The 2015 AAG Gilbert Grosvenor Geographic Education Honors is presented to Dr. Michael N. Solem for advancing geographic education through his research, writing, and leadership. As Director of Educational Research and Programs at the Association of American Geographers, Solem emerged as a national and international leader in creating, guiding and shaping educational and outreach programs which have had a lasting impact on our discipline.

A citation for Michael Solem follows. 


Michael N. Solem, Association of American Geographers

Solem

Dr. Michael N. Solem is awarded the Association of American Geographers 2015 Gilbert Grosvenor Geographic Education Honors in recognition of the leadership role he has played at the national and international levels in advancing educational research and practice across the entire discipline. Currently the AAG’s Director of Educational Research and Programs, Solem has emerged as one of the preeminent scholars of geography education in the world today. Through his work as a writer, grant developer, principal investigator, project manager, administrator, facilitator, and advisor, Solem is recognized as one of geography’s key public advocates of national and international educational reform and innovation.

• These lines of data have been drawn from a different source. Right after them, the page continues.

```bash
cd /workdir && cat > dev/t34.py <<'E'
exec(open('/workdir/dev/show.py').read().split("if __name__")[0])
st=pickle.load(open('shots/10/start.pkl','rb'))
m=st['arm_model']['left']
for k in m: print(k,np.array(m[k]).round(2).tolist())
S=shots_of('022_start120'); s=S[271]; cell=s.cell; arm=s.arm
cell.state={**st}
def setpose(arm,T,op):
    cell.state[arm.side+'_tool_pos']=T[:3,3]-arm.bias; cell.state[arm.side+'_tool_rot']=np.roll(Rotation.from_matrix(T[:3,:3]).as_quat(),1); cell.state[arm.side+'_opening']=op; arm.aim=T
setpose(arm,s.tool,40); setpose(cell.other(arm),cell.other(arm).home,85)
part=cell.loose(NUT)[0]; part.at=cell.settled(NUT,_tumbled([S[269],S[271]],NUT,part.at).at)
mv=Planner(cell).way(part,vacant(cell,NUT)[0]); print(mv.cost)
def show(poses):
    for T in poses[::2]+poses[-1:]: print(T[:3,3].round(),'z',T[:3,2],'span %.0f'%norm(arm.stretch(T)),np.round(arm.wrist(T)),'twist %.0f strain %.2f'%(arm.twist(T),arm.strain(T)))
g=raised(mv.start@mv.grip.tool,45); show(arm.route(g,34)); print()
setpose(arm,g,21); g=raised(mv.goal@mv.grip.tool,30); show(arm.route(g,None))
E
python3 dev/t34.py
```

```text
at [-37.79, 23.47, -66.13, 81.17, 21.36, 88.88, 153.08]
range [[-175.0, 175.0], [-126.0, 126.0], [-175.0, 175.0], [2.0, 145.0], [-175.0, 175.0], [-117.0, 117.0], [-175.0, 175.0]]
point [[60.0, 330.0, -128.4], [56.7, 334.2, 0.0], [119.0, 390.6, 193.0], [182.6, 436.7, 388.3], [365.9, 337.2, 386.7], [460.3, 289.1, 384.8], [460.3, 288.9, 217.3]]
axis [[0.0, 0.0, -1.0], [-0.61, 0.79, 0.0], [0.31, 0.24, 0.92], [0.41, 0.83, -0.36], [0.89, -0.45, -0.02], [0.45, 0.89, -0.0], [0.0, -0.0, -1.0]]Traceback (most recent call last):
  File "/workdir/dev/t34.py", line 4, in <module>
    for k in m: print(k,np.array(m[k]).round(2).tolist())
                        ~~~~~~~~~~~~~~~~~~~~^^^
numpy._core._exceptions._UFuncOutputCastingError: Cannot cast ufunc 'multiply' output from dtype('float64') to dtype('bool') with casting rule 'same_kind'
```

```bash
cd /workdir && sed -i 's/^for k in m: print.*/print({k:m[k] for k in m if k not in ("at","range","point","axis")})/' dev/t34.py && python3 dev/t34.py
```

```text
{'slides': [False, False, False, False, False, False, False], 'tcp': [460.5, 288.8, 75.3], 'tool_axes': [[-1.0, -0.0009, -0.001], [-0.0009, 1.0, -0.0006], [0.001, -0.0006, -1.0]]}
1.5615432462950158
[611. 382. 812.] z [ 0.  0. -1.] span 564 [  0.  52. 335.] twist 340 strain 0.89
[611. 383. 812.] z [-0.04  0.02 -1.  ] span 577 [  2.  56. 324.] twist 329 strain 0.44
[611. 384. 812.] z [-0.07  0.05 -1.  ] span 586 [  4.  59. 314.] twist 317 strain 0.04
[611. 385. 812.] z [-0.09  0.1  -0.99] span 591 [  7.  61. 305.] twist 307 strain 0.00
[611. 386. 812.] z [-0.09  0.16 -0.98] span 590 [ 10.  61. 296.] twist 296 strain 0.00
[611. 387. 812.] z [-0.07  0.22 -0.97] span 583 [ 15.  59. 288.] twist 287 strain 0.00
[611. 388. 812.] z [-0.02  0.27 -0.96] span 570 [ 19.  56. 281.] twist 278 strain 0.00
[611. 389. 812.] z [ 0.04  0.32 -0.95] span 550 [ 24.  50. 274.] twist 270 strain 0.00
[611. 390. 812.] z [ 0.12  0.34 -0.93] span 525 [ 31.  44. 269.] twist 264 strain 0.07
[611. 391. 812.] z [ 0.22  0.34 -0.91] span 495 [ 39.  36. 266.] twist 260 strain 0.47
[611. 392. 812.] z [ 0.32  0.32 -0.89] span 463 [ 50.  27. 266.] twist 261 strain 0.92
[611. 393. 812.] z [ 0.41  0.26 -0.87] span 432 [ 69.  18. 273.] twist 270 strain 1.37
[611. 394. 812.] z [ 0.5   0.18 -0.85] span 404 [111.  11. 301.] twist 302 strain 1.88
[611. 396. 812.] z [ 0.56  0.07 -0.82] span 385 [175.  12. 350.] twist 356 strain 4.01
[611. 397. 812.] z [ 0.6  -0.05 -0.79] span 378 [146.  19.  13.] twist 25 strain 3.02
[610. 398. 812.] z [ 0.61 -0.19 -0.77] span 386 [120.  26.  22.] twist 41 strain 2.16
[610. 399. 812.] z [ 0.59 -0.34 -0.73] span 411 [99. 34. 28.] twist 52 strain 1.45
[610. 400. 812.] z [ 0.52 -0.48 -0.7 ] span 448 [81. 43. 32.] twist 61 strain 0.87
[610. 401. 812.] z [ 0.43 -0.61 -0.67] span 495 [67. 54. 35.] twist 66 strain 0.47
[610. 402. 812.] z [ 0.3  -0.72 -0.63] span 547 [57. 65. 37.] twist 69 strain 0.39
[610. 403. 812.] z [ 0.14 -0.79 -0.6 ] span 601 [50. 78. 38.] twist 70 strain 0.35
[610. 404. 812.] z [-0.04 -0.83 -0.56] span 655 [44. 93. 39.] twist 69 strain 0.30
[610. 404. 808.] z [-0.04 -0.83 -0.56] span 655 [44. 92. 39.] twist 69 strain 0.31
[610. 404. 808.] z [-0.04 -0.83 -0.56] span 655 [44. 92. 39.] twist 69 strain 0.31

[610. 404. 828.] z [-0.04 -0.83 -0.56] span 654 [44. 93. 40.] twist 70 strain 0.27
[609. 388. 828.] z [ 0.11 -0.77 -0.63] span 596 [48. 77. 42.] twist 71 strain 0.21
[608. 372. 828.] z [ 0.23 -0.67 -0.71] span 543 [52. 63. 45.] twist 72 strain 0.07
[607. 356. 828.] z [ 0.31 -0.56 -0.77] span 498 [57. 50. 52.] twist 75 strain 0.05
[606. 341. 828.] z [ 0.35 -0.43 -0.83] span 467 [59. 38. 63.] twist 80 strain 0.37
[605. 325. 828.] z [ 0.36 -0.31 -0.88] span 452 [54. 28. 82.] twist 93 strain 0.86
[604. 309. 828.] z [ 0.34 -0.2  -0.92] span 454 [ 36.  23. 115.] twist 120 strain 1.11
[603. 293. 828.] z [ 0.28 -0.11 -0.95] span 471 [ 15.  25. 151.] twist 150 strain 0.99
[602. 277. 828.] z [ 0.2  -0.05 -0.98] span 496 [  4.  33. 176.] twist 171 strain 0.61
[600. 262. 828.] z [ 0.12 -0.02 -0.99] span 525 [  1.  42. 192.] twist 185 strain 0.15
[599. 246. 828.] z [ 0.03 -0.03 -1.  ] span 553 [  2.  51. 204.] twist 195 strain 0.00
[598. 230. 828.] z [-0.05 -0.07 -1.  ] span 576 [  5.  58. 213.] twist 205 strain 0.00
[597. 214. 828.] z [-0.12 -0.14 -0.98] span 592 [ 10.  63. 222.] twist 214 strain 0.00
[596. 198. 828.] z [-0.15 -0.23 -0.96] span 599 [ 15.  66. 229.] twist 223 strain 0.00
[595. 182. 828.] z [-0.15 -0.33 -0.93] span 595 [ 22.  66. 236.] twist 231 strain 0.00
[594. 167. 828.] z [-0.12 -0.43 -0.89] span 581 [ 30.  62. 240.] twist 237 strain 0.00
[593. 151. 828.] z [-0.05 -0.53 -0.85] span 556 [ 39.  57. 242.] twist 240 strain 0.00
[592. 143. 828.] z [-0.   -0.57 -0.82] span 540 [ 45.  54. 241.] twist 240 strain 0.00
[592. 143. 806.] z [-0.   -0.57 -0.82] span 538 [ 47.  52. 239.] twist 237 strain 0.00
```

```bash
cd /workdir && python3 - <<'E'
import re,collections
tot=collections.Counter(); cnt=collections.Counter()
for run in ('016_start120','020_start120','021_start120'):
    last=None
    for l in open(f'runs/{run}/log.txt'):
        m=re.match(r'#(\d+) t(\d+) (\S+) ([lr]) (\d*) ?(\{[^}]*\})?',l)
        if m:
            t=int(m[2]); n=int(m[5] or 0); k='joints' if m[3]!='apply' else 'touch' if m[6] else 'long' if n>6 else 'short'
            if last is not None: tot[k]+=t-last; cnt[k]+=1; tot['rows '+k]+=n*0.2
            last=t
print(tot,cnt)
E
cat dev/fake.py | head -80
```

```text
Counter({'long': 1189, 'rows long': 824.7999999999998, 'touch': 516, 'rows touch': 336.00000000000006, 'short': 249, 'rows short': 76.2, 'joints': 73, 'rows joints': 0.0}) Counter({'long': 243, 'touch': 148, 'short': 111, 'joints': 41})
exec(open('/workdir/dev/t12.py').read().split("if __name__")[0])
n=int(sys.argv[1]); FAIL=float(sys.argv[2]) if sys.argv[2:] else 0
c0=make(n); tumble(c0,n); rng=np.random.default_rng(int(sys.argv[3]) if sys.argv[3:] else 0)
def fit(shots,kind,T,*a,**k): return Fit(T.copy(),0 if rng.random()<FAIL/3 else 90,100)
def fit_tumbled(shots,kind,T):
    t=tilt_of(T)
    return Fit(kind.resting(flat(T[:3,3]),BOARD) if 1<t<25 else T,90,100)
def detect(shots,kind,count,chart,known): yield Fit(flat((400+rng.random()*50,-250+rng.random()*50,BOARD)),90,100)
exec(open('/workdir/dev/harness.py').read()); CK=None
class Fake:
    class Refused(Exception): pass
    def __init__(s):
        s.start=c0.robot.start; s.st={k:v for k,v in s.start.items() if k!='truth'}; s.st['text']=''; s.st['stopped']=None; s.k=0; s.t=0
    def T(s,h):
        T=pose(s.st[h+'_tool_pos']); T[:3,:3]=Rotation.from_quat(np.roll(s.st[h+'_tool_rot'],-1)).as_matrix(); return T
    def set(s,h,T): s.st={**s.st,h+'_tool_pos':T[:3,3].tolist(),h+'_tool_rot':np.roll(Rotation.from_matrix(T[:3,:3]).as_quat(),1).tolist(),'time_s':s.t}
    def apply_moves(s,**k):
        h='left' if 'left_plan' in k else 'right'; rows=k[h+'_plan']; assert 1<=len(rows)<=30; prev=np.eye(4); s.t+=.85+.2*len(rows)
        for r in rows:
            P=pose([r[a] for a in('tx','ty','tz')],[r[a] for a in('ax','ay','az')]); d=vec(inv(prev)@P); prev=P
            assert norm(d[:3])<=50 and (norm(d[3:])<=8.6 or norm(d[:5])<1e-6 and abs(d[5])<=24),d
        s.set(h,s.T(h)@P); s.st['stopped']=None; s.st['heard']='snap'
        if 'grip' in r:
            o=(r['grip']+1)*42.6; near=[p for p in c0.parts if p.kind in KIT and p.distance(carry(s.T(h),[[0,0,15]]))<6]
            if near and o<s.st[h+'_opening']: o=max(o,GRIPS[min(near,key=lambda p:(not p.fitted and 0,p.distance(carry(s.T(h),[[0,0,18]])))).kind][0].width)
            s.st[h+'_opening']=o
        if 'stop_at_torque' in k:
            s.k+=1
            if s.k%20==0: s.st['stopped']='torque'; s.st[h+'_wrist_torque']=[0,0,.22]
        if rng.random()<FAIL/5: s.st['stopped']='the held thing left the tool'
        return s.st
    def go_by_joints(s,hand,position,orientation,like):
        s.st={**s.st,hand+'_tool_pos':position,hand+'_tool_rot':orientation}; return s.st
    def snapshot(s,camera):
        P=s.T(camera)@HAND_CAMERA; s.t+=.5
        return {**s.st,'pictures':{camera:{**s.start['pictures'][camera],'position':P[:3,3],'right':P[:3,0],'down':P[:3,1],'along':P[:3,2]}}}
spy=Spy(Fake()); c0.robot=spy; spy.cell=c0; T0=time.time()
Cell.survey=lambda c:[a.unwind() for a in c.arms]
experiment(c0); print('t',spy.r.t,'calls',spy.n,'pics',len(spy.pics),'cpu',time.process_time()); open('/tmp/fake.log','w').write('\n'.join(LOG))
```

Solem’s contributions signal both great personal accomplishment and exceptional promise for geography’s future. His insights into the relationships among globalization, citizenship and geographic literacy have helped many to clarify their thinking about the challenges we face in advancing geographic education in the very complex 21st century educational environment. In this regard Michael’s research, conference presentations, many curricular related grants and publications have been highly significant and timely for geographers and social scientists across the disciplines. Since 2003, he has been PI or Co-PI on 13 grants, 10 from the National Science Foundation, to support these projects. It is notable that Solem has maintained his connection to the university environment through an academic appointment at Texas State University where he continues to teach and interact with colleagues and students.

Solem’s efforts to promote professional development and career preparation within geography have also been exceptional. Through books such as Aspiring AcademicsTeaching College Geography; and Practicing Geography, as well his participation in the Geography Faculty Development Alliance workshops, Solem has helped to make the AAG a leader in advancing professional development as a key element of disciplinary life. Similarly, his work as a co-director of the new National Center for Research in Geography Education, as a member of the Geography Education National Implementation Project, a member of the steering committee of the Education Committee of the IGU, and as a member of the Roadmap to Geographic Literacy project is having a lasting impact across primary, secondary and higher education.

Dr. Solem has become one of geography’s key public advocates. His ability to speak with authority, depth and clarity on educational issues has had a remarkable influence on contemporary geography, and its future.